Who Put That Hair in My Toothbrush?
- First edition
- Author: Jerry Spinelli
- Language: English
- Genre: Young adult
- Published: 1984 (Little, Brown)
- Publication place: United States
- Media type: Print (hardback & paperback)
- Pages: 220 pp
- ISBN: 0-316-80687-0
- OCLC: 49190573
- LC Class: PZ7.S75663 Wh 2004

= Who Put That Hair in My Toothbrush? =

Novel by Jerry Spinelli

Who Put That Hair in My Toothbrush? is a 1984 young adult novel written by Jerry Spinelli.

==Plot summary==

The story starts by having chapters between a girl named Megin and her brother Greg, who are in the 7th and 9th grade, respectively.

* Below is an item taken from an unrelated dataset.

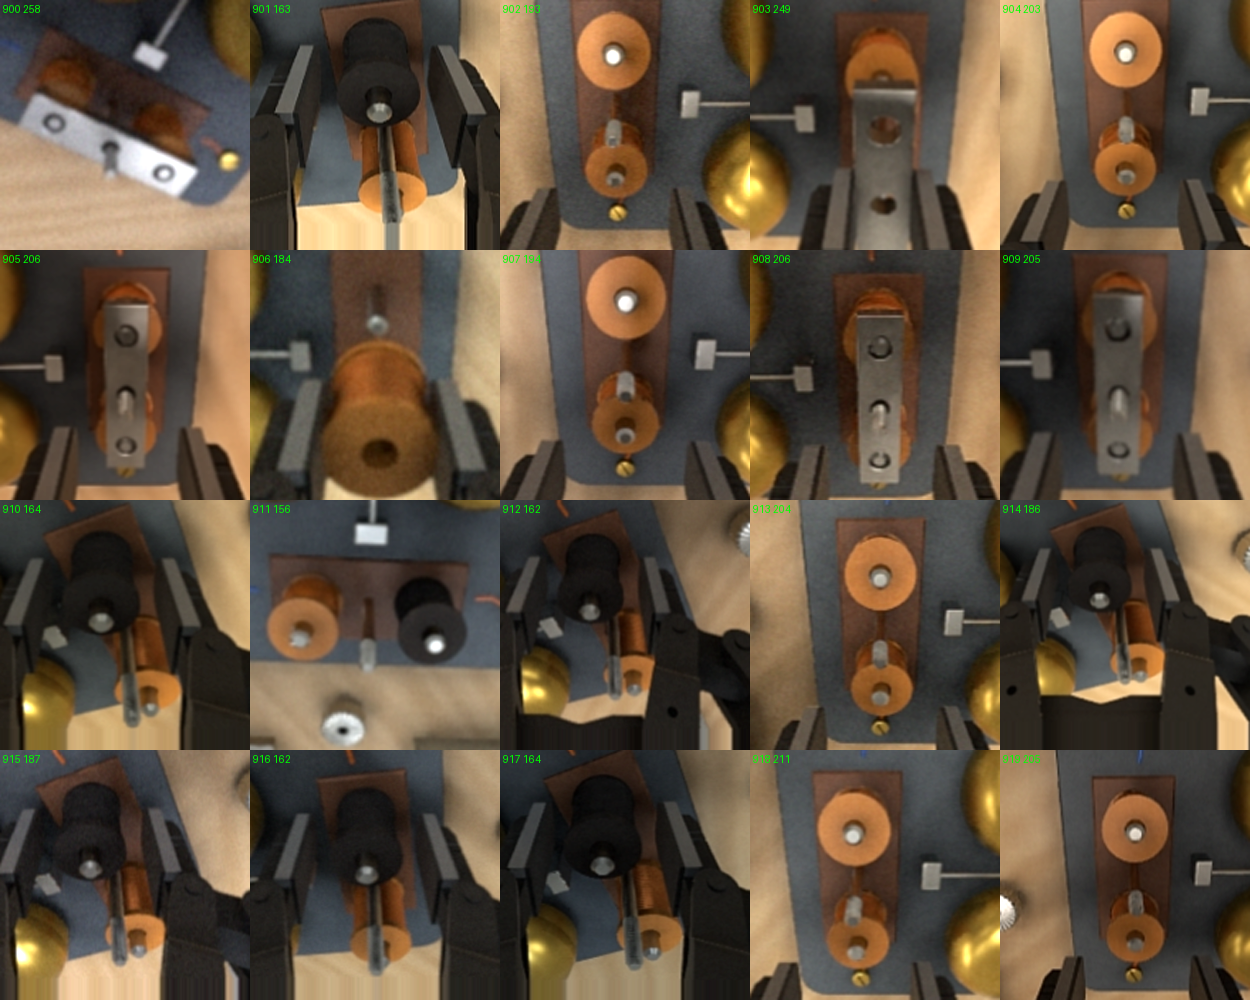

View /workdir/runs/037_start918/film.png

The book follows their various arguments and misadventures while exploring the thorny issue of sibling rivalry, giving both sibling's very own perspective on their disagreements and thoughts.
For Greg, the story follows his love life, and how he struggles between the choice of two girls, while Megin's story mainly follows her new relationship with Emile and Zoe, which are two of Megin's new friends.

==Background and release==
- The characters Megin and Greg are based on Spinelli's real life children Molly and Jeffery.
- Leo Borlock, who would later be the narrator in Stargirl is mentioned in this novel as a person who everyone goes to for advice.
- There are three main book covers for this book.